- Propositions need customer validation in real-world settings.
- Combining customer context and data helps explore opportunities and foresee risks.
- Fragmented internal processes undermine the value of data on business strategies.
Data reveals customer patterns and preferences, but not so much on why customers behave in certain ways. Actionable insights are usually gained from personally engaging with customers to understand their decision-making context, and piloting new ideas with them. Combining data with contextual insights helps organisations get innovations right.
Organisations are hungry for actionable customer insights. However, internal systems that process loads of data sometimes are not too helpful. Big data holds real promise in this respect, but it alone is not enough. Organisations still have to engage with their customers on a more personal level to understand them.
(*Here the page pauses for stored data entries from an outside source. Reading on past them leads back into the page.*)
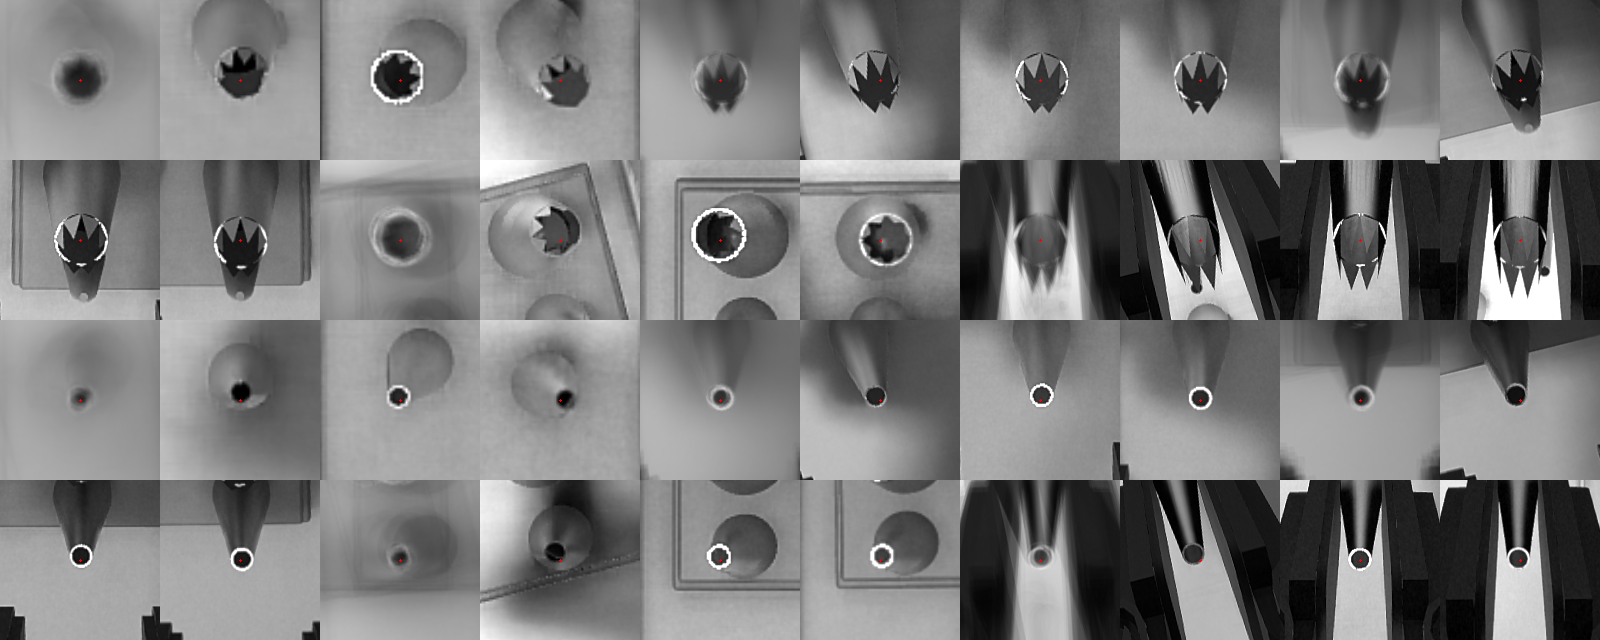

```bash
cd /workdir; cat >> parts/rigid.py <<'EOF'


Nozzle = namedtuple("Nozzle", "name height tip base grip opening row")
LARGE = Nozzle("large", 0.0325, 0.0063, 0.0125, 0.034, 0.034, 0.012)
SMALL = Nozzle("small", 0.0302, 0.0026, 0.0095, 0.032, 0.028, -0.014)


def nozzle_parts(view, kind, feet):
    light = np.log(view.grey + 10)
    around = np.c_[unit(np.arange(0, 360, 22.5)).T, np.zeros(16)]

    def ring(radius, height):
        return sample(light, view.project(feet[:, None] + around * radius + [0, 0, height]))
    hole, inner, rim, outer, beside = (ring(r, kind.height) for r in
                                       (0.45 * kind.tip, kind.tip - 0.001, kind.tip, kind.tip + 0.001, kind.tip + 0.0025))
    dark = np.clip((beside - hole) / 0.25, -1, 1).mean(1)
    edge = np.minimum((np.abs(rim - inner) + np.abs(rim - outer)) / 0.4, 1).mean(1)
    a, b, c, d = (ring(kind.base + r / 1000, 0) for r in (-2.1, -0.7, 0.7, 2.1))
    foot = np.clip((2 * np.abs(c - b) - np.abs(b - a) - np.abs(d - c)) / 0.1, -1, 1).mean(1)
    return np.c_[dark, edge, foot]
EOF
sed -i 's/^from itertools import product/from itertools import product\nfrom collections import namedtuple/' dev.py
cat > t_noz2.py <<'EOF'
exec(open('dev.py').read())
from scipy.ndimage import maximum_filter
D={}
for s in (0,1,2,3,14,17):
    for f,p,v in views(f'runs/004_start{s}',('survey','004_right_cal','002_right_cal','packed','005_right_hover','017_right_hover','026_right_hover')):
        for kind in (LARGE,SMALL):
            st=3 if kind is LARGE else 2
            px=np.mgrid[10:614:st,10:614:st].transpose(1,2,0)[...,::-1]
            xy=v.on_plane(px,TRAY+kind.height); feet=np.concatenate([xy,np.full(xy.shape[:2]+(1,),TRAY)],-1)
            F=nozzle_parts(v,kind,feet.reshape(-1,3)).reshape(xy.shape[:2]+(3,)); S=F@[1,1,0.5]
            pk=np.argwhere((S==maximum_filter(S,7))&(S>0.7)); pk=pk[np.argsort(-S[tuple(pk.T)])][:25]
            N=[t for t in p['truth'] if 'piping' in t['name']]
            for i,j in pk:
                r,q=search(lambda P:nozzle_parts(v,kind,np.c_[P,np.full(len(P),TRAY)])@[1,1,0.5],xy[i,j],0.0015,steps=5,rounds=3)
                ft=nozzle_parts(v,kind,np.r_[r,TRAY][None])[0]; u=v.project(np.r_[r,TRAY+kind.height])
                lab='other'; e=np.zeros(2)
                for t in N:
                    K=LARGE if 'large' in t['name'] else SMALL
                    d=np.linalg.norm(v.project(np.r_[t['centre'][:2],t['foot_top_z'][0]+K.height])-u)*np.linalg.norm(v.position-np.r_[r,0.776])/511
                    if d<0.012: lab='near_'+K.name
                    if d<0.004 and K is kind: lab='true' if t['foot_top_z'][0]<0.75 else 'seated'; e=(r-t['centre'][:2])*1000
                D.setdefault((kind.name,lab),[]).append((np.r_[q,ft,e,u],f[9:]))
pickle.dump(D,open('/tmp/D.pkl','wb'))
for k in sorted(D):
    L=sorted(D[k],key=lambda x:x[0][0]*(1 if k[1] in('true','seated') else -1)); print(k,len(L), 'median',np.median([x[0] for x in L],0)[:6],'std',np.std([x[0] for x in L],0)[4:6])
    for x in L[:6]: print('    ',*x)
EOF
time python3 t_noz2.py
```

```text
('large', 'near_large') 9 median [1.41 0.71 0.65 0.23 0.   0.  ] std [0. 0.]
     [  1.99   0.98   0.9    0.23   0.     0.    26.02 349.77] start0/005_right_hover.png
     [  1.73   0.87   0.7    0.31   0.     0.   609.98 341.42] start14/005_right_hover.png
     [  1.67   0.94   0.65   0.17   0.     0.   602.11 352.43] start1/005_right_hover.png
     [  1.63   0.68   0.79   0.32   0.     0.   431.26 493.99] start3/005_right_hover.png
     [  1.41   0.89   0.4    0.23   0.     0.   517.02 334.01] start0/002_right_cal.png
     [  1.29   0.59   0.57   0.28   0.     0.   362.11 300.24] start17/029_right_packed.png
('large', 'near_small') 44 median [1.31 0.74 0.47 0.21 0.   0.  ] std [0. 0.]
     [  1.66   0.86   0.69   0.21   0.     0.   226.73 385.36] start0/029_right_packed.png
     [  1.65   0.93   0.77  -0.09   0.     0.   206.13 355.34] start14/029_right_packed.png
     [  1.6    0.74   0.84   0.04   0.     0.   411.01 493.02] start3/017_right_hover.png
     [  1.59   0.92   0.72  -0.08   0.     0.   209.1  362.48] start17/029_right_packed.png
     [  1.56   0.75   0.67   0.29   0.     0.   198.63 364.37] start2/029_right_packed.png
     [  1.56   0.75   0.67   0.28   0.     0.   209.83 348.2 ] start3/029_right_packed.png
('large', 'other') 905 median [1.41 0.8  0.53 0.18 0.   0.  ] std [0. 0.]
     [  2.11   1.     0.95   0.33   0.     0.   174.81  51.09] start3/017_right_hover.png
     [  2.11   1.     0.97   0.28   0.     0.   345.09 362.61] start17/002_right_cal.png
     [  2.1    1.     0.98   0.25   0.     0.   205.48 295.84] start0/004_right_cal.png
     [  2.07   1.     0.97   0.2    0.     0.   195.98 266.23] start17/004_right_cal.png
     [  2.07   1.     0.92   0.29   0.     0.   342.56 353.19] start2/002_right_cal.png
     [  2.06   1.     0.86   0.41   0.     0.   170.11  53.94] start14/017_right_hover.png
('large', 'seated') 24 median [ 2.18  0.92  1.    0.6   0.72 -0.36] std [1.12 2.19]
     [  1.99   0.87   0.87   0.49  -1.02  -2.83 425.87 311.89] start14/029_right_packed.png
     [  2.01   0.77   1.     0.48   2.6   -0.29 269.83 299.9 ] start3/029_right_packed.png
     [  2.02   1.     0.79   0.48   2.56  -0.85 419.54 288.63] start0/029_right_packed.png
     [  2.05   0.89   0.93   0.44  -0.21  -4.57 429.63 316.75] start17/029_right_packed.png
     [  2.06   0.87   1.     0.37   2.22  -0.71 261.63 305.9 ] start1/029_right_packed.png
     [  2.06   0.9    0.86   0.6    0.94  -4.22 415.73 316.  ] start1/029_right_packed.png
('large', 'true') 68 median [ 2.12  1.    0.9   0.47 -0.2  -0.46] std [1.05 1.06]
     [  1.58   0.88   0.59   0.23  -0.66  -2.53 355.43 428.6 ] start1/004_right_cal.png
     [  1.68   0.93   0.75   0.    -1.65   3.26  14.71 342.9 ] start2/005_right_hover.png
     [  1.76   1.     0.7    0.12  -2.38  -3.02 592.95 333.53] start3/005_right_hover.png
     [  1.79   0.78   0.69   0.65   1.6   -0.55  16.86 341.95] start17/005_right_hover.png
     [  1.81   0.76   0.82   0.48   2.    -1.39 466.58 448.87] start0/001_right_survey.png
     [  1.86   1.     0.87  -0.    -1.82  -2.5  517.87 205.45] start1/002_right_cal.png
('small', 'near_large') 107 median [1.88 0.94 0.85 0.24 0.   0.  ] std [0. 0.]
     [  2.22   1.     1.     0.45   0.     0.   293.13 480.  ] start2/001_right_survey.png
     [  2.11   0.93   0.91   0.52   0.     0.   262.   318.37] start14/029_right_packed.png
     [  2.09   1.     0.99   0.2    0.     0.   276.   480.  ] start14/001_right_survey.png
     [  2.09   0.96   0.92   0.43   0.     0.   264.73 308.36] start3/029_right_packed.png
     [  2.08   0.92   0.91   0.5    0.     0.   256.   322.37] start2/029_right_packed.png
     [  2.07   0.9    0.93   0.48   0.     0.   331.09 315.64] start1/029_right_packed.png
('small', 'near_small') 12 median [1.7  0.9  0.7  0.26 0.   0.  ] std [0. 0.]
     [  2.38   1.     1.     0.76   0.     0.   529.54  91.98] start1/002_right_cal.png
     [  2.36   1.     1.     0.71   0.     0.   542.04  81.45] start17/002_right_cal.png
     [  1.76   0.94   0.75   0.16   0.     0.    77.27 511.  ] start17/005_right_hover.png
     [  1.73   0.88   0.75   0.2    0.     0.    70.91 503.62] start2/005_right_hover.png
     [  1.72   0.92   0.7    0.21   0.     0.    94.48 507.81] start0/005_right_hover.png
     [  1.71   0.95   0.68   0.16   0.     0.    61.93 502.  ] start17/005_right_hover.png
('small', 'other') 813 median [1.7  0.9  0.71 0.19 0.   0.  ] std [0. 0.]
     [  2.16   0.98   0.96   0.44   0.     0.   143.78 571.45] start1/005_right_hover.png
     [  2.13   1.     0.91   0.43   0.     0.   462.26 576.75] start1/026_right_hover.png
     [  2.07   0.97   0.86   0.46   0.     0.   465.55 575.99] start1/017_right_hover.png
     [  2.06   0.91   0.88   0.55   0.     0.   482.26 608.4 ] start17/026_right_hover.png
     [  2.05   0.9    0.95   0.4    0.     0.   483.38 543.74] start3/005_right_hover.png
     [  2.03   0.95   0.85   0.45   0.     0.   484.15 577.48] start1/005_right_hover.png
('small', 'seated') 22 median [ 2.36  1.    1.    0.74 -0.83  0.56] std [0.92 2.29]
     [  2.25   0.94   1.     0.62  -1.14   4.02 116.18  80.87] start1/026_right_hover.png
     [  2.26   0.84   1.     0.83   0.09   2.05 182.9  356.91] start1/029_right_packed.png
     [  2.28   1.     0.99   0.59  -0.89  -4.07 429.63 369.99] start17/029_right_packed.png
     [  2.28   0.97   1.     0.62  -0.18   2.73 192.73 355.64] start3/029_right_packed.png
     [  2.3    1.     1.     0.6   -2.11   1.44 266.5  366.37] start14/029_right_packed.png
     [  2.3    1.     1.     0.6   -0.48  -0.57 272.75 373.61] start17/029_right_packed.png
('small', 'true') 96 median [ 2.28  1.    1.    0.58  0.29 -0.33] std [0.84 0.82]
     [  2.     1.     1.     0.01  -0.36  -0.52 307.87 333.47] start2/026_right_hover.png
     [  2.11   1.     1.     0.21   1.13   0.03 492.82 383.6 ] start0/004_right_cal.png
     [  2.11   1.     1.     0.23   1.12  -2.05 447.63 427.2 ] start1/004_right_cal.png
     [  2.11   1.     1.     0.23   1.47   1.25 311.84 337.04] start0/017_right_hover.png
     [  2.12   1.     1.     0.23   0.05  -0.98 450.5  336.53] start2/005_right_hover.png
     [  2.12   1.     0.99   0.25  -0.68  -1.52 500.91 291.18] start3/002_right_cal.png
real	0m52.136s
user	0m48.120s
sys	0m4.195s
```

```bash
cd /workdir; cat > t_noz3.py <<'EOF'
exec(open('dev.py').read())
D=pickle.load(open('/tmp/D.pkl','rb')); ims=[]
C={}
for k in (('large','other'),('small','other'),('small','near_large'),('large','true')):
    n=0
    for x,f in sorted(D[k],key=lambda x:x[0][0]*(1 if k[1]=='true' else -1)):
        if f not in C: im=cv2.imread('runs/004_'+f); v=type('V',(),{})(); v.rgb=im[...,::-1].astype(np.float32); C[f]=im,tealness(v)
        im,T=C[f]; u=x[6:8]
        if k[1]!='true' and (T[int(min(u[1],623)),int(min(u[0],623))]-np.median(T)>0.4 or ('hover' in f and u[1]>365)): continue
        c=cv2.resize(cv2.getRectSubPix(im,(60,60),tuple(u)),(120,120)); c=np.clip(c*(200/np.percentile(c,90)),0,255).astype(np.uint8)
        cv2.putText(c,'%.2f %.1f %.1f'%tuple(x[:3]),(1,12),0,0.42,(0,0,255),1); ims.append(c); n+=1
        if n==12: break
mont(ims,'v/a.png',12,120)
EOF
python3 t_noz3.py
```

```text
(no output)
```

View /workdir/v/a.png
Mere data analysis is not enough
Thanks to easy access to internal and external data, and sophisticated analytic and reporting capabilities, organisations now find it much easier to mine data that reveals customer patterns. Such revelations, or propositions, are useful only after being validated in the real world with real customers. However, many organisations have already stopped at data mining and don’t reach out to customers for more insights.
Internal reporting matters
Sometimes, internal data fails to add value to business strategies because data output is inconsistent. Organisational issues such as fragmented and misaligned internal processes are likely the reasons why some organisations struggle to get meaningful data from their operational, financial and customer support systems. If these internal issues are not properly addressed, the organisations are likely unable to extract much value from studying external data.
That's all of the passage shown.